A Mosque Perhaps, but a Swimming Pool?

Whether a mosque should be built so near the site is debatable, but to build a swimming pool -- where one is meant to come play and frolic -- smacks of gross insensitivity or worse yet, triumphalism.
This post was published on the now-closed HuffPost Contributor platform. Contributors control their own work and posted freely to our site. If you need to flag this entry as abusive, send us an email.

Much will have been written about the Mosque at Ground Zero both for and against. And yet little touches upon the planned usage of the Islamic Center. Along with a prayer hall the facility will include a swimming pool, a 500-seat performing arts theater and a basketball court. In other words something far removed from a religious chapel where individuals can come and pray and render reverential homage to the events that unfolded on and about that site.

Two blocks from Ground Zero. I happened to have been on the street eight blocks from the first tower that was hit that fateful morning. I clearly remember everyone running to the middle of the street to see what was happening. There was this enormous gash on the facade of the north tower, with smoke pouring out and people on the street hysterically screaming that a plane had crashed into the side of the tower. And then to accentuate the horror, people on the upper and neighboring floors gesturing out of windows 70 or 80 stories up, waving their jackets or whatever they could in desperate urgency to attract attention and help. And those of us on the ground watching the fire broaden already knew it was hopeless.

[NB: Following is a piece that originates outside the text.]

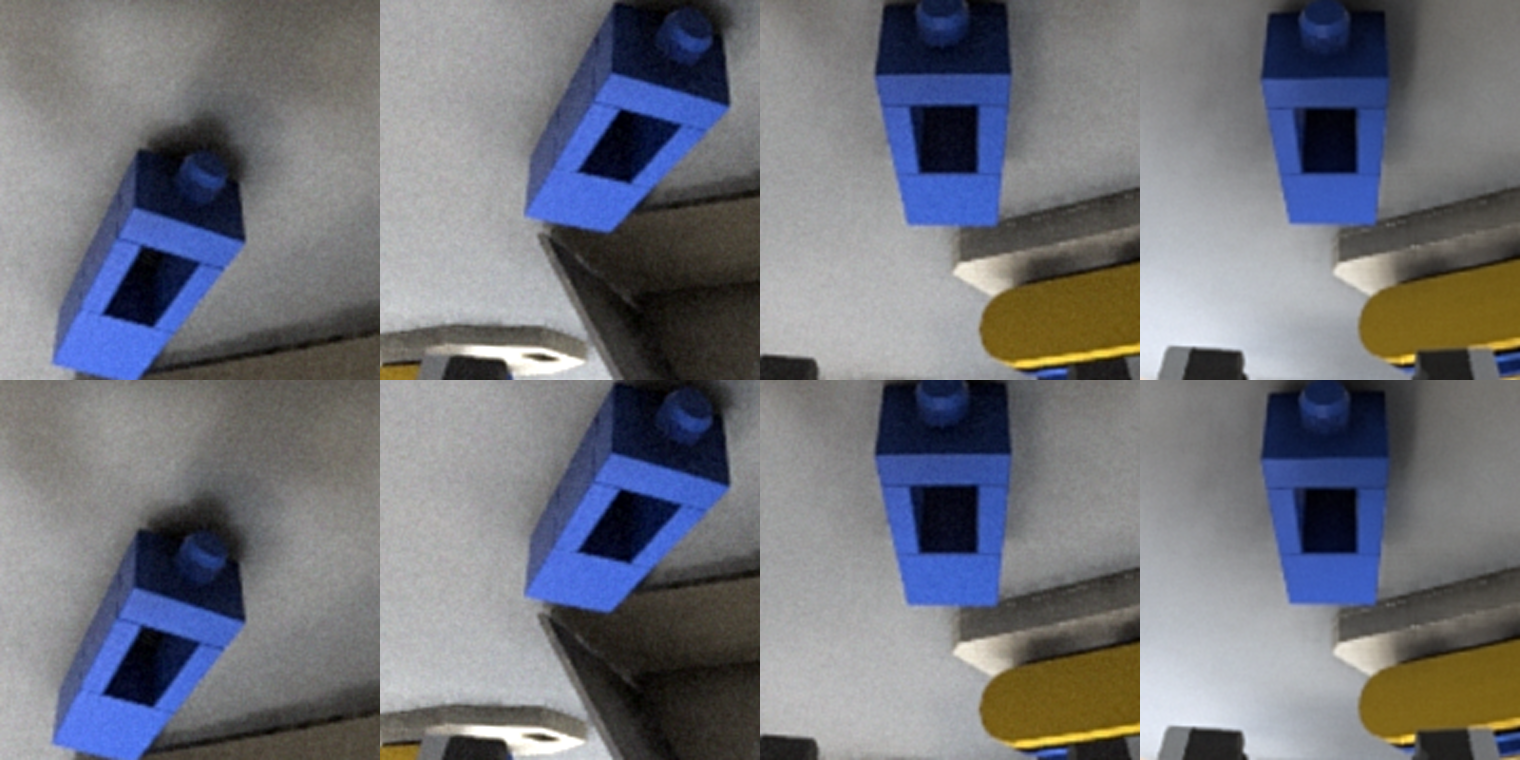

Around my wife and me were men and women huddled together, dazed, some crying at the horror of it all. No one quite knew what was happening. And then the second plane flew in and crashed into the façade of the south tower and the convulsing fear that we were under attack came over all of us.

Transfixed we watched the fires grow, the sirens around us blaring. We were witnessing the horror of those in the towers trying to make some kind of contact, trapped in the engulfing flames, and for some that we could see, an act of unthinkable and final desperation. And then not long after in a cloud of dense smoke and amid the screams of people on the street the south tower began to collapse. All in any proximity to the slow motion crumbling ot the tower started running as fast and as far as they could in total panic and disbelief, "this really couldn't be happening" knowing it was real. All too real.

Afterward the clouds of dust and grime filled the neighborhood. Those from the towers themselves that were able to save themselves stumbled through the streets, dust laden, gasping. Some passed us by with the firm helping the injured. It was a scene of utter desperation and horror exacerbated hundred fold when the second tower began to buckle and went down. The devastation was captured in that extraordinary tome "Here is New York" incorporating photos of pictures taken by those at the scene including a few of my own.

For weeks and months thereafter the site of the destruction and the surrounding streets and neighborhood became a ghost town for all except the emergency workers and those few residents who chose or had no alternative but to stay in the choking air and turbulence of what had become a bomb site. The photos of the missing were posted all over, posted by families in the hope of learning something, anything of the fate of their loved ones.

And yet, after it happened, this heinous crime was celebrated in some parts of the world. While elsewhere in the world there was compassion and shared sadness with the horror and the loss of so many innocent lives. From most everywhere came offers of help and condolence.

Given the trauma of the event. Given the rawness still of that moment not only to the city, the nation and most especially the thousands of families directly impacted who feel its pain every day and will continue to to the end of their lives, one needs ask what is now appropriate.

Whether a mosque built in memoriam as a chapel of respect and prayer so near to the site of the event would be welcome given the religious roots of the attack is debatable, and perhaps best left to those victims most directly impacted to decide. One could well imagine such a shrine to the loss and horror of that day and time would be a gesture of reconciliation appreciated and respected by many if not all.

But to build a swimming pool, a theater, where one is meant to come play and frolic, to be entertained at the very site where thousands of Americans horrifically lost their lives smacks of gross insensitivity or worse yet, triumphalism. No one doubts that it is the right in this country of every religion to build a house of worship, but to build an entertainment center under the guise of 'community center', and 'religous freedom' is a canard that should be seen for what it is. And it borders on the ugly in its insensitivity, and dangerous given how these 'community centers' have been used to radicalize adherents to the faith in nations throughout the world, especially in those countries with their open societies that have been welcoming under the tenets of communal citizenship and religous rights.

We all need pray that God gives us the ability to deal wisely in this matter.